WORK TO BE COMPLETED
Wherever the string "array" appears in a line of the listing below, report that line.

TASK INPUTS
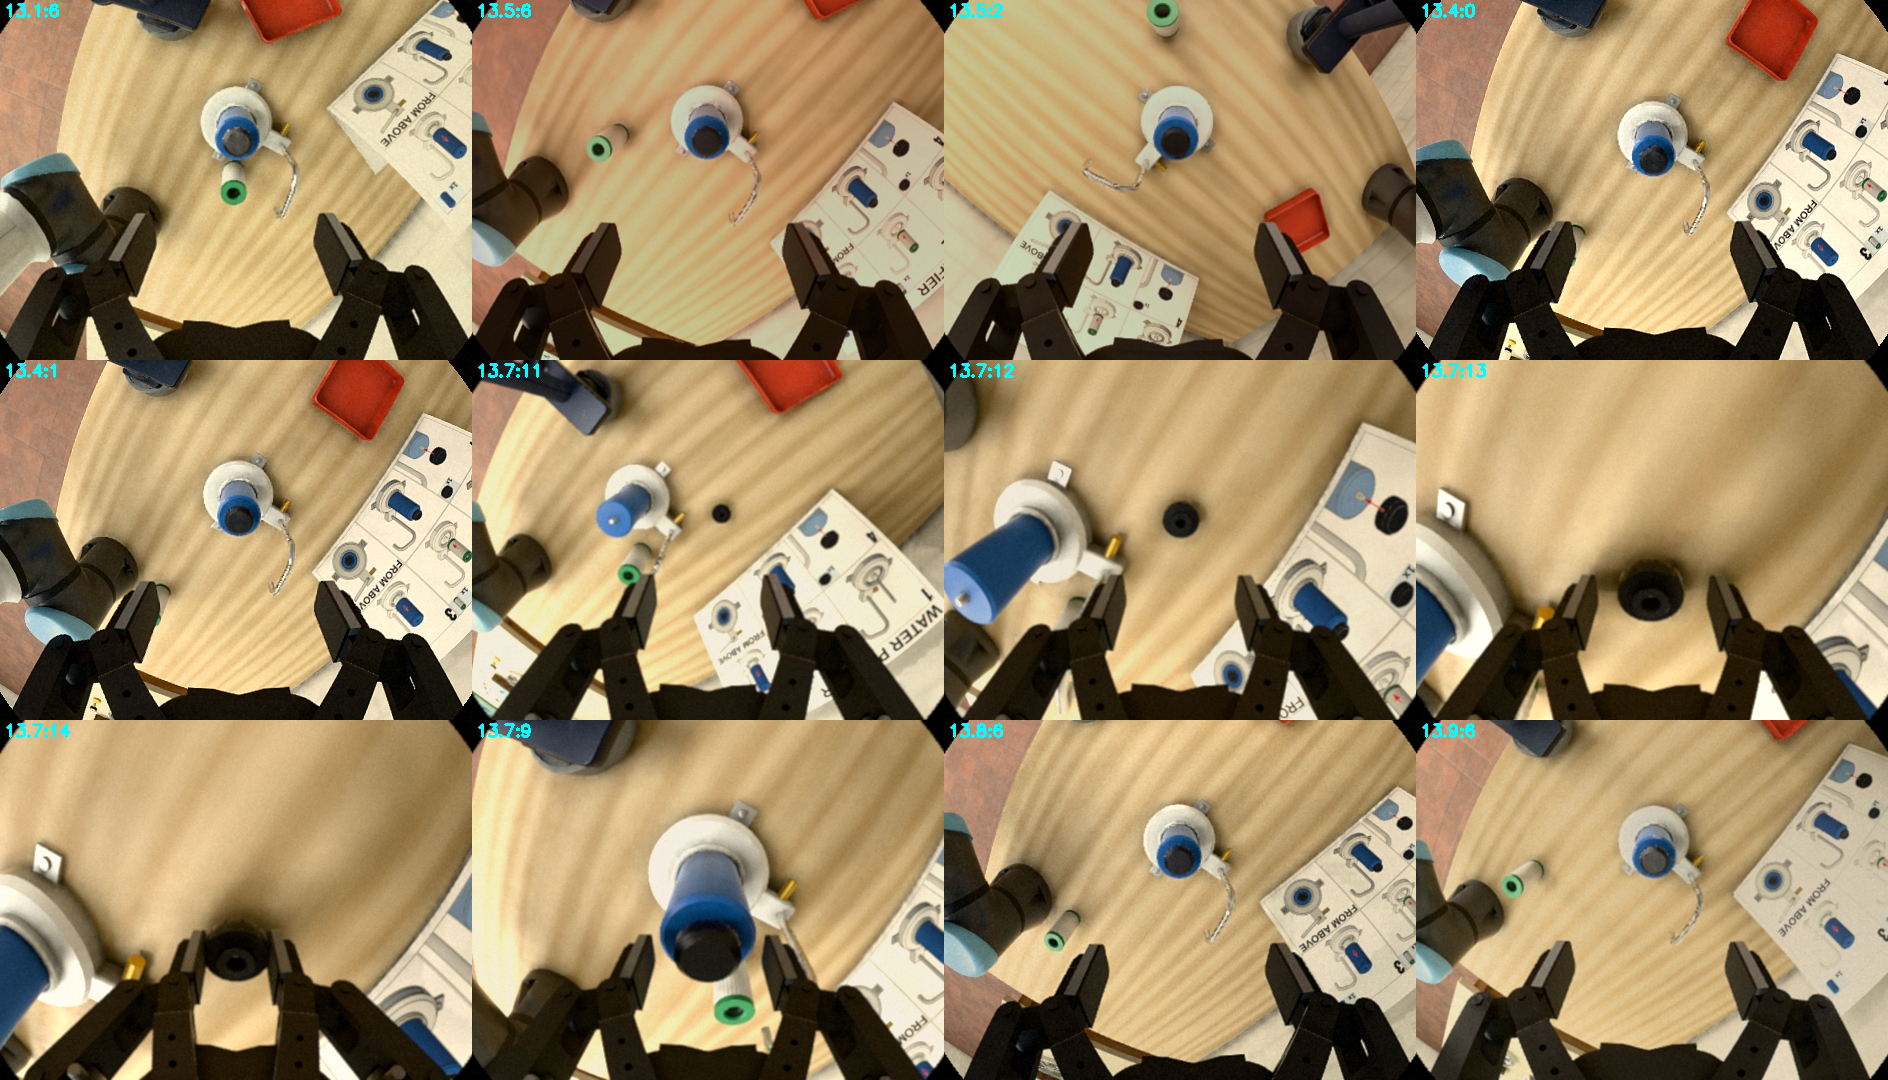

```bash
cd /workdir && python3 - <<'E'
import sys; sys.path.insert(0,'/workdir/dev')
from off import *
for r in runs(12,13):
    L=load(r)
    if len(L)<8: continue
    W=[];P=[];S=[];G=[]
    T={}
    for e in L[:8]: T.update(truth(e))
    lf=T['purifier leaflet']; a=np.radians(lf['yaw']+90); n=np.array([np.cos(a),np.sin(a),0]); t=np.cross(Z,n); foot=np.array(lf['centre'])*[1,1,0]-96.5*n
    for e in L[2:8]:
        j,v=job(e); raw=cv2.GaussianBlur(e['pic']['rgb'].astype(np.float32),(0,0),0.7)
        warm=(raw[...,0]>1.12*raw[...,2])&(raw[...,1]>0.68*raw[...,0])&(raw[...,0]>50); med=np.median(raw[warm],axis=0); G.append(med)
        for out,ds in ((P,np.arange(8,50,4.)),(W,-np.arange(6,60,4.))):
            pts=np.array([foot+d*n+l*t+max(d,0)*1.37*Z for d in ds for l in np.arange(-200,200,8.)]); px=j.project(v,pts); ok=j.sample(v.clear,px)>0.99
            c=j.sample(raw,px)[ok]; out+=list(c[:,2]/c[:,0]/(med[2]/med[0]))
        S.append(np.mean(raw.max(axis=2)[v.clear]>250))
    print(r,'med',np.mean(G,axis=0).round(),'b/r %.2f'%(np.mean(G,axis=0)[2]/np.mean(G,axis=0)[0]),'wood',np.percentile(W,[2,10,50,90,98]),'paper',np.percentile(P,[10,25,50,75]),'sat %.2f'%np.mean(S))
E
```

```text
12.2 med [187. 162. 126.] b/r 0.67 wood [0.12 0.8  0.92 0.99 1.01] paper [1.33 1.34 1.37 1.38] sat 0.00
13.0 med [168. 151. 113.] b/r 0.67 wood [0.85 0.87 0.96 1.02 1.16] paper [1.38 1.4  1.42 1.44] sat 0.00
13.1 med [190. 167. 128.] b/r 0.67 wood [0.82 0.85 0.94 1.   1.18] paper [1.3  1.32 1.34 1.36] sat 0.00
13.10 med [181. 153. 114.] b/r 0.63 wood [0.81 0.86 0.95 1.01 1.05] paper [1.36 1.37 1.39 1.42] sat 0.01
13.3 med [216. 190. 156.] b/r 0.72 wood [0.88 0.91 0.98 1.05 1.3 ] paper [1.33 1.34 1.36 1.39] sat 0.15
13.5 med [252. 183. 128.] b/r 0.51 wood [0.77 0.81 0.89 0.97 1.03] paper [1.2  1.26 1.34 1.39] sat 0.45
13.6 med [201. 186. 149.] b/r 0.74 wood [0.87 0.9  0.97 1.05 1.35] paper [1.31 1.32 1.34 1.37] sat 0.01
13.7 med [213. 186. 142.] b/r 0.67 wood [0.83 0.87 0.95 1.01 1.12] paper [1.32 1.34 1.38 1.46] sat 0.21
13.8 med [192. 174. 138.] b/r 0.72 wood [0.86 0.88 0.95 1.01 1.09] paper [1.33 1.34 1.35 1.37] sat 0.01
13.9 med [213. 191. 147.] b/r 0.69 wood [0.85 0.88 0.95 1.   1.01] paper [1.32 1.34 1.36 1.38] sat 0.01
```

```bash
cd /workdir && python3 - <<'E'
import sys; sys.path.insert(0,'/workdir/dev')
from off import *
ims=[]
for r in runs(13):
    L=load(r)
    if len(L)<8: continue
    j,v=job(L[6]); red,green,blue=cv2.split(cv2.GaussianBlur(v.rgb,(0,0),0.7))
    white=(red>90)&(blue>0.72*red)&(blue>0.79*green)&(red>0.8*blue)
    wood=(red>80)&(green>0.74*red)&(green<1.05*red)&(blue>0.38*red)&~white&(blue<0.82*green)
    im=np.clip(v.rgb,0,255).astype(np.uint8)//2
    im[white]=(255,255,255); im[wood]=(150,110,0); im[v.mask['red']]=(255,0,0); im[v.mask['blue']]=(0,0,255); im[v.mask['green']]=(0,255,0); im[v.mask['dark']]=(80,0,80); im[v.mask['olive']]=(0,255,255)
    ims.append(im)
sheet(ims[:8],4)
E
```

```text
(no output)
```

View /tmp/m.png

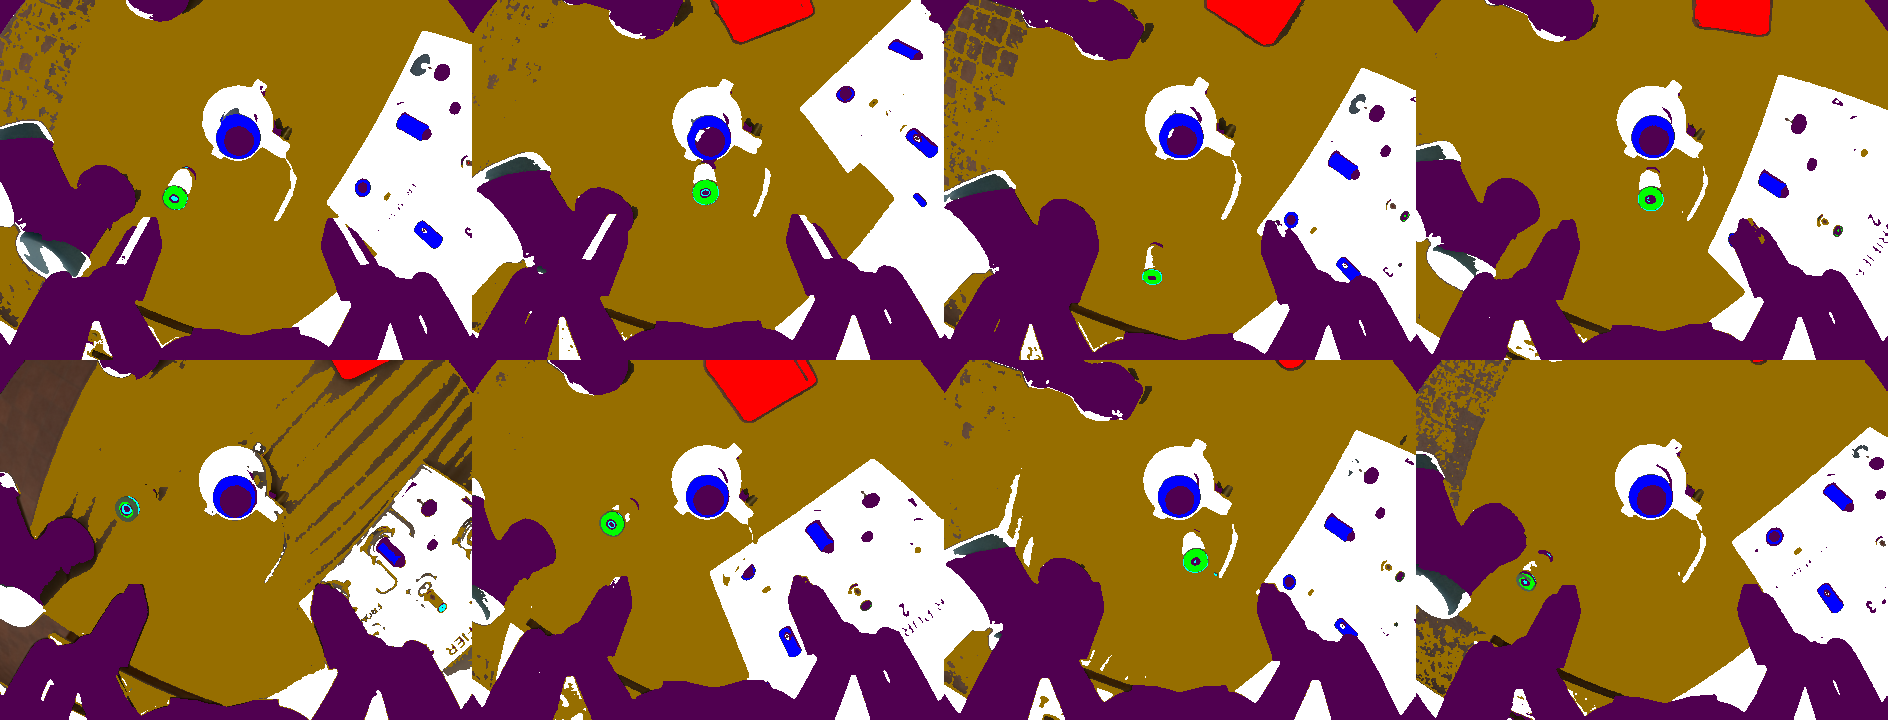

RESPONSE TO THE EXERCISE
    lf=T['purifier leaflet']; a=np.radians(lf['yaw']+90); n=np.array([np.cos(a),np.sin(a),0]); t=np.cross(Z,n); foot=np.array(lf['centre'])*[1,1,0]-96.5*n
            pts=np.array([foot+d*n+l*t+max(d,0)*1.37*Z for d in ds for l in np.arange(-200,200,8.)]); px=j.project(v,pts); ok=j.sample(v.clear,px)>0.99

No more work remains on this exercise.